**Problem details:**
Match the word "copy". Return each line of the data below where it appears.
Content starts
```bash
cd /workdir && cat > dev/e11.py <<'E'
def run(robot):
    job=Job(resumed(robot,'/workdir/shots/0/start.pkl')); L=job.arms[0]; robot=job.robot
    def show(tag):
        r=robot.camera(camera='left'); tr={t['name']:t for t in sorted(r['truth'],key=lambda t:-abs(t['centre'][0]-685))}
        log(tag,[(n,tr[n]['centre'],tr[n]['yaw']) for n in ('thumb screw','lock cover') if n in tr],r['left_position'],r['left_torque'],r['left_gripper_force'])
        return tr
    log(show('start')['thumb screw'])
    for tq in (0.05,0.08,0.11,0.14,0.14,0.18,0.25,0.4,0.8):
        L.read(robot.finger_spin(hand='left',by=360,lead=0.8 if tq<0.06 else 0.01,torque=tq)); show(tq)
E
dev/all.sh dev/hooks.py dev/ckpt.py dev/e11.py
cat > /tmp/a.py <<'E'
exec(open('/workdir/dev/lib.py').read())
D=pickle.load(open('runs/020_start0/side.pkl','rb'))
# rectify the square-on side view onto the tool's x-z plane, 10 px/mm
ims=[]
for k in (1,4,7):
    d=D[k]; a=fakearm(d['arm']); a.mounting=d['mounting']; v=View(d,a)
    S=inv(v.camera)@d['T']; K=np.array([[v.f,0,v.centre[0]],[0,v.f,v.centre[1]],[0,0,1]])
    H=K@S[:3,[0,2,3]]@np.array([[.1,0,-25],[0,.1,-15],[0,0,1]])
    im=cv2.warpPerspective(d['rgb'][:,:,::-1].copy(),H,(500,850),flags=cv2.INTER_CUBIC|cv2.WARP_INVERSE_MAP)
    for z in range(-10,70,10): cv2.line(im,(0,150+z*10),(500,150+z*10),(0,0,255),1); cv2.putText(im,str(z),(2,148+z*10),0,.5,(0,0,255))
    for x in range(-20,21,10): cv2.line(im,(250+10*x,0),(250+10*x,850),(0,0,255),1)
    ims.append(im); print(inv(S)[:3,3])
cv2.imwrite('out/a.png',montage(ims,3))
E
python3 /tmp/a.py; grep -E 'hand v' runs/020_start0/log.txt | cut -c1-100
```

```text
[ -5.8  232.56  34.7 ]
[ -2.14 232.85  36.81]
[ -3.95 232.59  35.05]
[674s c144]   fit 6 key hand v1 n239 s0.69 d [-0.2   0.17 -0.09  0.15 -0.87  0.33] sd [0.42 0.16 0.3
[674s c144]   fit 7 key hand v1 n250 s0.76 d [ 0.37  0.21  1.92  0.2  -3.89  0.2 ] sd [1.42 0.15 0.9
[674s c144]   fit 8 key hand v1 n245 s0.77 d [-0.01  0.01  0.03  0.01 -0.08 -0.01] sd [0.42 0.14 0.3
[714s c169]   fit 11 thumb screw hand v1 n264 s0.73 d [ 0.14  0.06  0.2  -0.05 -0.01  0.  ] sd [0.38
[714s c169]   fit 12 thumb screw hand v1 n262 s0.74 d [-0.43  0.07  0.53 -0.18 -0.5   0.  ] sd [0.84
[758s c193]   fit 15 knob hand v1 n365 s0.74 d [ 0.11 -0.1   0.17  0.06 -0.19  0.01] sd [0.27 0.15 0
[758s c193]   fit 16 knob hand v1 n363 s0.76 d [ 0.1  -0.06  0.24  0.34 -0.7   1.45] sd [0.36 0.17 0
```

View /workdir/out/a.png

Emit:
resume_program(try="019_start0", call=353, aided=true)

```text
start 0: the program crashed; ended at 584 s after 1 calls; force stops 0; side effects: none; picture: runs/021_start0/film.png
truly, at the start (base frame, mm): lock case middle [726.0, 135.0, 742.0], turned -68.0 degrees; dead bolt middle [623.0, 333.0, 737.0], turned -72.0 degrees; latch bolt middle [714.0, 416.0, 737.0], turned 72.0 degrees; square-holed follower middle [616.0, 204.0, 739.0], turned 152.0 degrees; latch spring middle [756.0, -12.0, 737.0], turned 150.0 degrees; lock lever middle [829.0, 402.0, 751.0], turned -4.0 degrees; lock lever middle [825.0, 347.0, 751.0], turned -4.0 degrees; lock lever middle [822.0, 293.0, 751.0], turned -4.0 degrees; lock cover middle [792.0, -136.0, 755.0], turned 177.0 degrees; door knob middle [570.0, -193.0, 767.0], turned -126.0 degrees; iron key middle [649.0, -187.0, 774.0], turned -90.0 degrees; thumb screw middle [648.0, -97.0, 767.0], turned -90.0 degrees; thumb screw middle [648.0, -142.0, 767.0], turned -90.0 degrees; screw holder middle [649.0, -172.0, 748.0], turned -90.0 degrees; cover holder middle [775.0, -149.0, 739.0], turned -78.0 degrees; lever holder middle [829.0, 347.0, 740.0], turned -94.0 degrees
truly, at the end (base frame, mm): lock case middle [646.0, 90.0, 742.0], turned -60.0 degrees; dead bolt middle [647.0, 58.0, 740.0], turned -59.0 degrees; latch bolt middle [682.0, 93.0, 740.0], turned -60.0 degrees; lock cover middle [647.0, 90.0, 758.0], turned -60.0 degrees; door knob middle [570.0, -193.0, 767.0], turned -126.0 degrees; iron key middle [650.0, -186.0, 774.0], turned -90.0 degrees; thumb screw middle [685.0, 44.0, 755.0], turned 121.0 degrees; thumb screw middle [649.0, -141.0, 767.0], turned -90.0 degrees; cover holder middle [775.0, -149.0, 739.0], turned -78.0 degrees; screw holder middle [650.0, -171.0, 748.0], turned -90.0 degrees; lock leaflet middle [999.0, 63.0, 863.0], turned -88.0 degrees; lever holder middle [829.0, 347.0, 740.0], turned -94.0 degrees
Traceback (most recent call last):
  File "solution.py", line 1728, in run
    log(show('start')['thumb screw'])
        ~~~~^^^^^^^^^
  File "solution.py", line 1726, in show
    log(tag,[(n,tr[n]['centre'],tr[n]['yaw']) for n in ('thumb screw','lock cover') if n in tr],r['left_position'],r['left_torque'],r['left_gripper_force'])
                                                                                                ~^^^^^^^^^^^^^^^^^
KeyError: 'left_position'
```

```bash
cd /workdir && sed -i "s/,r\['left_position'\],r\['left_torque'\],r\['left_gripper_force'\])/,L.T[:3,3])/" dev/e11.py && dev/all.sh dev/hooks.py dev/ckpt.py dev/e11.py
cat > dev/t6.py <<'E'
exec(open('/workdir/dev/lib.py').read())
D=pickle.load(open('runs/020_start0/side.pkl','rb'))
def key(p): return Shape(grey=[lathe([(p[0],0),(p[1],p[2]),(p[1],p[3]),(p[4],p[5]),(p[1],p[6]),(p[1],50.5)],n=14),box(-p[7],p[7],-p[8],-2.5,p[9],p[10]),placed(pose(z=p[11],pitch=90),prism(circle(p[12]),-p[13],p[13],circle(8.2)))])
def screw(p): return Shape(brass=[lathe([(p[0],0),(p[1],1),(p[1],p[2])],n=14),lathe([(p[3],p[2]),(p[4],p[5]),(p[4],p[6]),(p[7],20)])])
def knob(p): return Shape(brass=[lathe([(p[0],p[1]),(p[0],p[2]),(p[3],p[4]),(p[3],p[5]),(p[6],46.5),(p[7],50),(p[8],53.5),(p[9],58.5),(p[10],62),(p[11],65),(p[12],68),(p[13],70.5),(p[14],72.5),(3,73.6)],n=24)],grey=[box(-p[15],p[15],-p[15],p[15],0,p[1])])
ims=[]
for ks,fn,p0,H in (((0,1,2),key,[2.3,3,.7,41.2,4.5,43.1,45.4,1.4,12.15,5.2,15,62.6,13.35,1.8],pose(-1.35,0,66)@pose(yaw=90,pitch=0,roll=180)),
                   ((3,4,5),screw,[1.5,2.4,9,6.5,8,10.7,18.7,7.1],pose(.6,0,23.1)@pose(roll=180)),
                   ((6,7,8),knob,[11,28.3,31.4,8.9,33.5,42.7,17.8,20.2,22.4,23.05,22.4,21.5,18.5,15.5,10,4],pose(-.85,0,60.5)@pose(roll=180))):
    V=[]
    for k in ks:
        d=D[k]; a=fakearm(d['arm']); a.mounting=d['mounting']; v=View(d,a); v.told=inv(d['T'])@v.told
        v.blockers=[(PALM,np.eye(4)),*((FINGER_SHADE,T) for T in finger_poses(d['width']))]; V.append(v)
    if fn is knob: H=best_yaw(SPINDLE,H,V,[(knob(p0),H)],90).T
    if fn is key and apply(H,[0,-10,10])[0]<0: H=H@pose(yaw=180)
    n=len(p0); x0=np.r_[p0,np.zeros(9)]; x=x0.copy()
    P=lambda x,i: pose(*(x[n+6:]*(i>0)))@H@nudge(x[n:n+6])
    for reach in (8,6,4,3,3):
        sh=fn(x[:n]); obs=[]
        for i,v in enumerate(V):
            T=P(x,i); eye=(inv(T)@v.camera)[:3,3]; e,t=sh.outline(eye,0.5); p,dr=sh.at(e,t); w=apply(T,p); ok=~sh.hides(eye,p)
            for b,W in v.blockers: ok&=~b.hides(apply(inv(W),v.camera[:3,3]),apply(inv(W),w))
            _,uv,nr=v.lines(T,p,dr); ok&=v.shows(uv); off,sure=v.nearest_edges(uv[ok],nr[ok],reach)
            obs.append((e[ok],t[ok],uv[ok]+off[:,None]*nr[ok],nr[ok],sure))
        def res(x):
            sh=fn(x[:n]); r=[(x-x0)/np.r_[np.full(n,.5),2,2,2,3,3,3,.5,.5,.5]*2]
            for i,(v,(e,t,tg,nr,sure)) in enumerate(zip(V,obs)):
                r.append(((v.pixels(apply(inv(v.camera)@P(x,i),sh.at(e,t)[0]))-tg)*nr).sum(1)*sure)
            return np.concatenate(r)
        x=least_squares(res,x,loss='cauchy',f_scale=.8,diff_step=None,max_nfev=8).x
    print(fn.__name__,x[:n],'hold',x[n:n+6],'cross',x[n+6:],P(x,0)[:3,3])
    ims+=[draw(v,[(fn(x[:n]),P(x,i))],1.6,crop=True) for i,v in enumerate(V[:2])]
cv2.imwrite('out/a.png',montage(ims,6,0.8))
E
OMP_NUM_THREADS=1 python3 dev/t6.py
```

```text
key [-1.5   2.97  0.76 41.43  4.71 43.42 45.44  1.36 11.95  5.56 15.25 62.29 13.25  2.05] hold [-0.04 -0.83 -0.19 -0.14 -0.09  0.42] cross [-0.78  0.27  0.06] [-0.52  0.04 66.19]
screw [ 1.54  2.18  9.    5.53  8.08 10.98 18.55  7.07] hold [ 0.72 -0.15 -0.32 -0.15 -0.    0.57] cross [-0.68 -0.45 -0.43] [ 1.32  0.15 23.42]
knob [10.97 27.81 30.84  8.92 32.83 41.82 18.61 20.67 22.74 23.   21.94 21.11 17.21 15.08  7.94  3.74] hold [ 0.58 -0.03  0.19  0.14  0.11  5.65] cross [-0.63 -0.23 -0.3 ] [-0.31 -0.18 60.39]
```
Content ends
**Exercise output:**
    im=cv2.warpPerspective(d['rgb'][:,:,::-1].copy(),H,(500,850),flags=cv2.INTER_CUBIC|cv2.WARP_INVERSE_MAP)
    n=len(p0); x0=np.r_[p0,np.zeros(9)]; x=x0.copy()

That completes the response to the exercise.